4. Increasing Professionalization of Small and Mid-Sized Nonprofits
Successful small and mid-sized nonprofits are learning tricks from universities and other philanthropic behemoths by investing more time and resources in technology and development. Increasingly development directors of these nonprofits, including synagogues, are experienced professionals who are trained in the theories and practices of fundraising. In many of these modest nonprofits, we are seeing improved communications to various donor segments, with technology and social media being used in effective and strategic ways. To be sure, this doesn’t hold true for everyone and many Jewish organizations have some catching up to do regarding the professionalization of their development programs. The improvement we are seeing is encouraging news. But it also means increased competition and the smallest fish will have to fight even harder to stay in the pond.

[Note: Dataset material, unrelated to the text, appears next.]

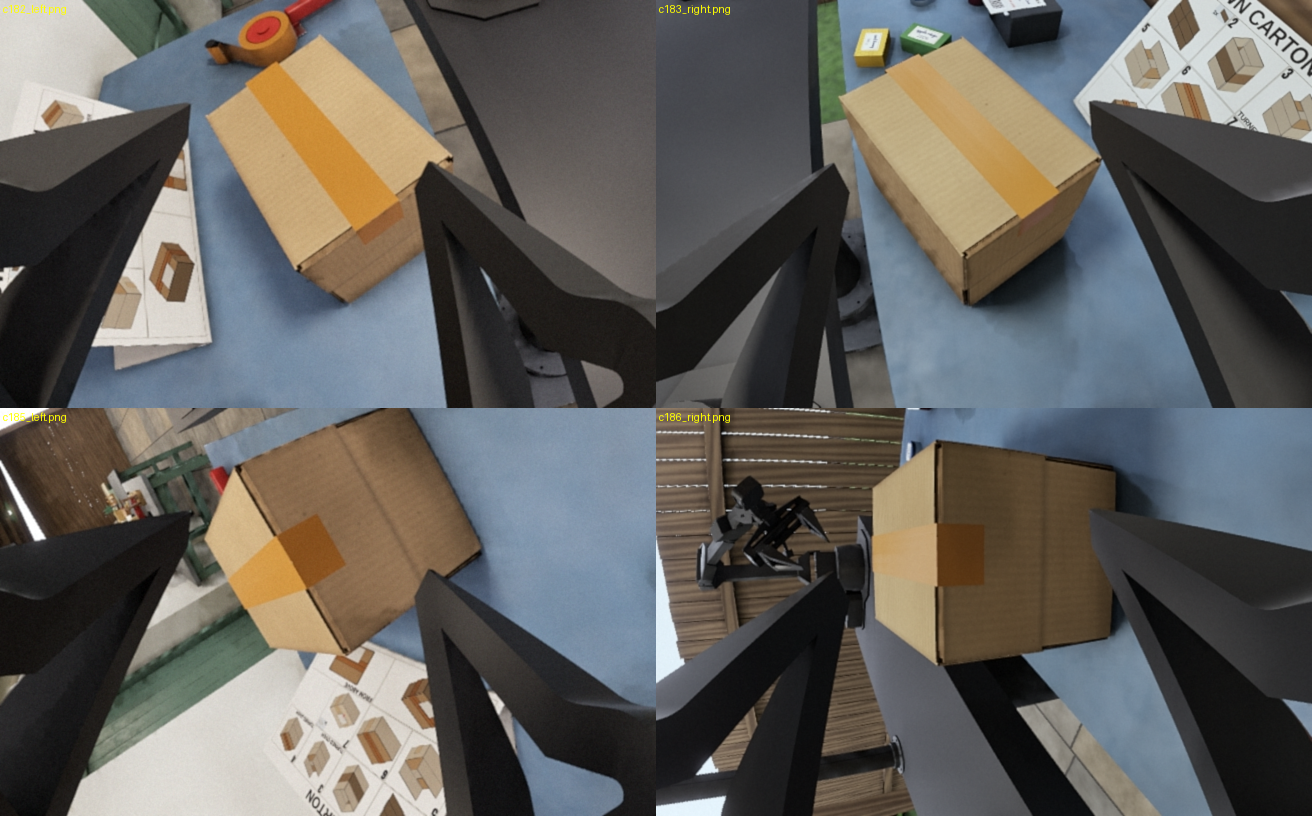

I expect to see other big changes to the Jewish community and how it operates. As we collectively search for ways to build institutions that suit the needs of the 21st century and create opportunities for meaningful engagement, it is encouraging to know that donors are willing to support our nonprofits in their efforts. However, while the challenges may not be as steep as the years of the recessions, challenges still persist. Let us embrace the challenges and build a better Jewish world – one gift at a time. I expect 2015 to be a seminal year for change in the nonprofit world.
Robert Evans, President of the Evans Consulting Group in suburban Philadelphia has more than 35 years of experience advising nonprofits on fundraising campaigns and strategic planning. A member of the Giving USA editorial review board and a board member of the Giving Institute, Mr. Evans is frequently quoted in media outlets such as The New York Times and is a regular contributor to eJewishPhilanthropy.com.